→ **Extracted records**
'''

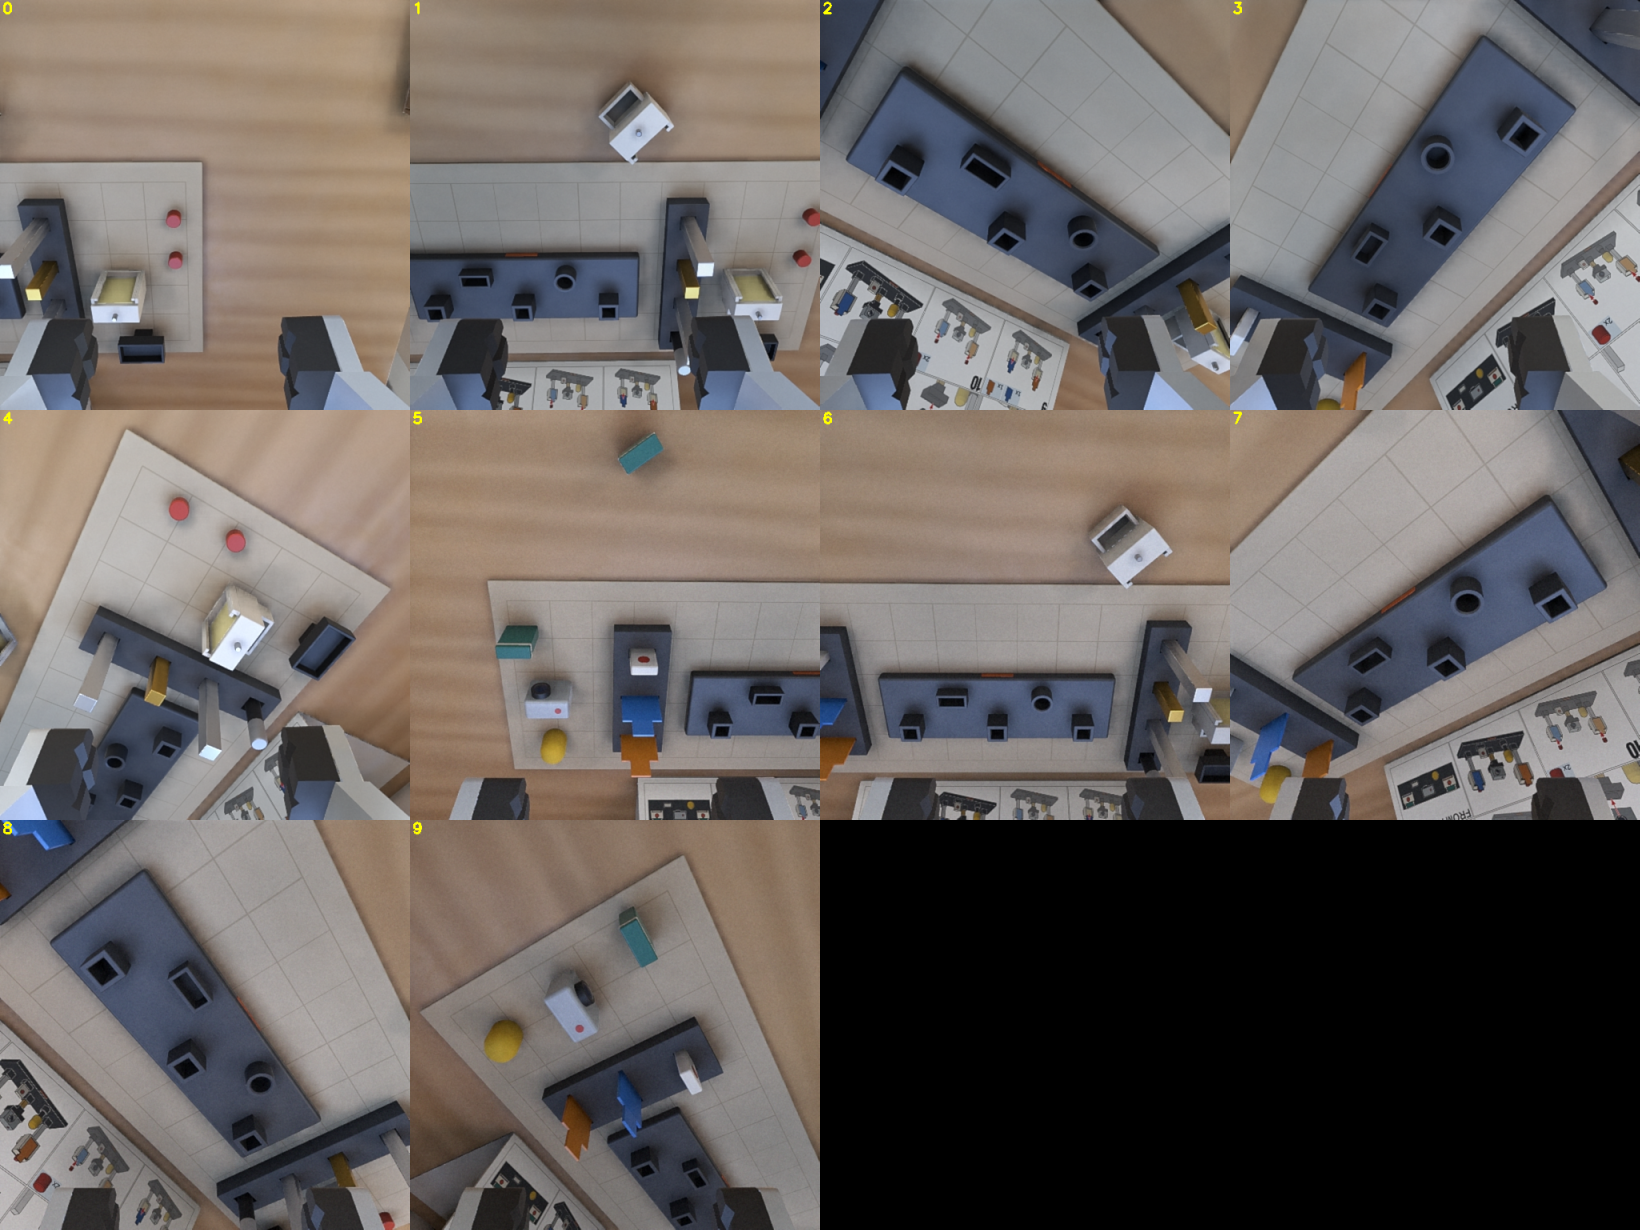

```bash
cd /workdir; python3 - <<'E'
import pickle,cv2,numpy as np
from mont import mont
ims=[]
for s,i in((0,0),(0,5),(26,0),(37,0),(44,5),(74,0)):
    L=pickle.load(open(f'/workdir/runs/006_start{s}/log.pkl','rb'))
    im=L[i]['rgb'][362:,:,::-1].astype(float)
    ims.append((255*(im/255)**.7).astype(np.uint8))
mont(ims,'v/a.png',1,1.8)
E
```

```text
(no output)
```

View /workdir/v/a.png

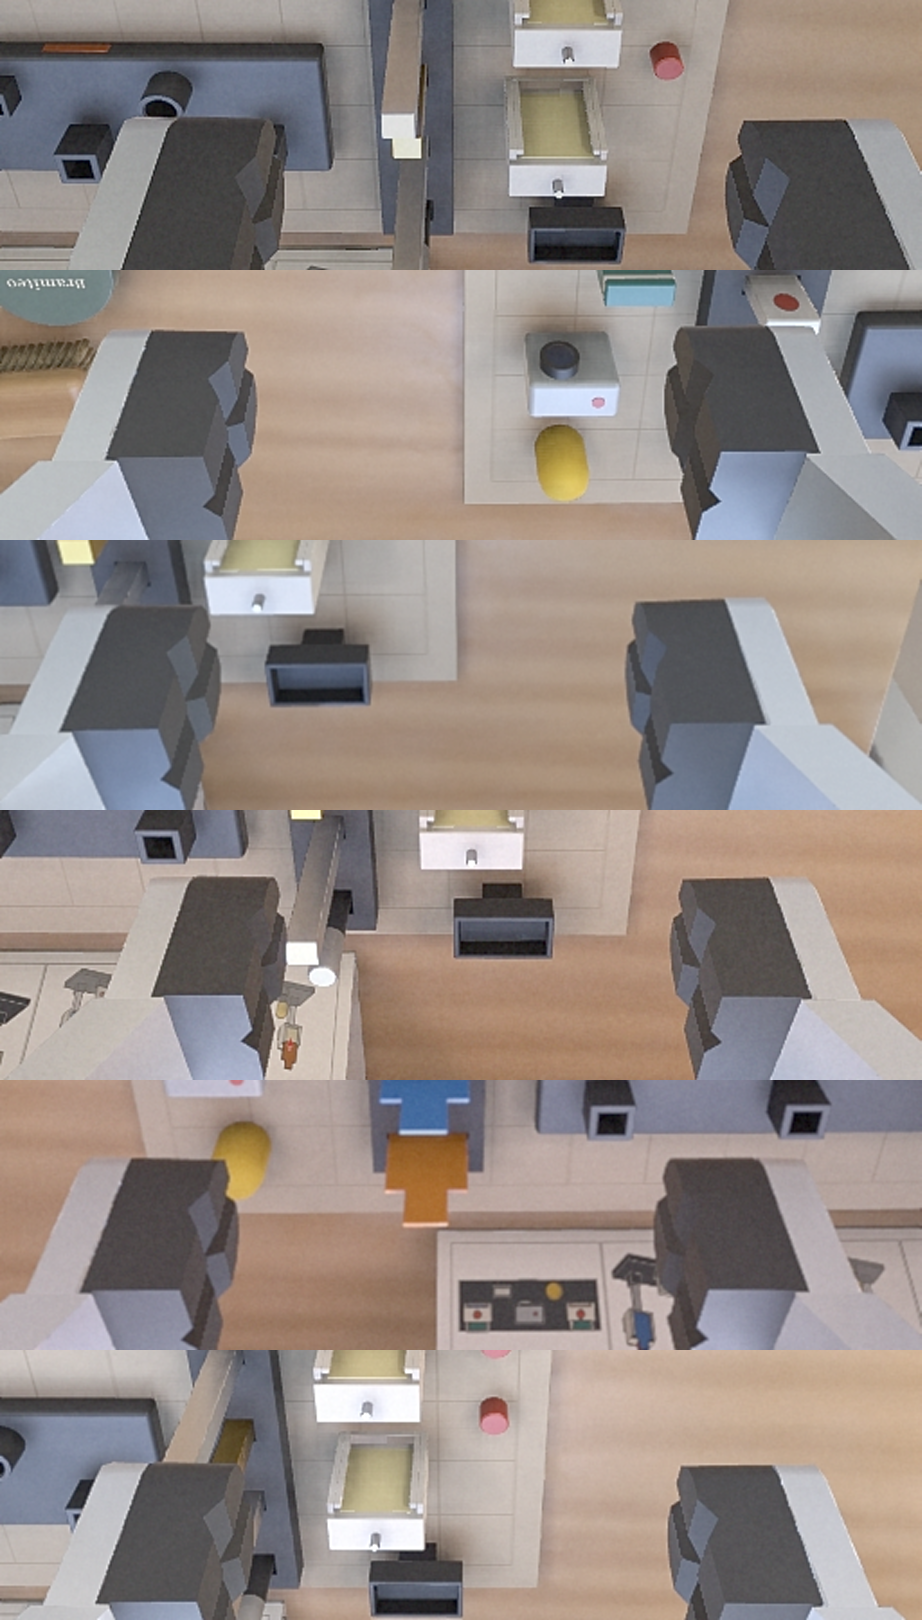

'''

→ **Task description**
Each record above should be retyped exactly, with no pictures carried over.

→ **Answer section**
```bash
cd /workdir; python3 - <<'E'
import pickle,cv2,numpy as np
from mont import mont
ims=[]
for s,i in((0,0),(0,5),(26,0),(37,0),(44,5),(74,0)):
    L=pickle.load(open(f'/workdir/runs/006_start{s}/log.pkl','rb'))
    im=L[i]['rgb'][362:,:,::-1].astype(float)
    ims.append((255*(im/255)**.7).astype(np.uint8))
mont(ims,'v/a.png',1,1.8)
E
```

```text
(no output)
```

View /workdir/v/a.png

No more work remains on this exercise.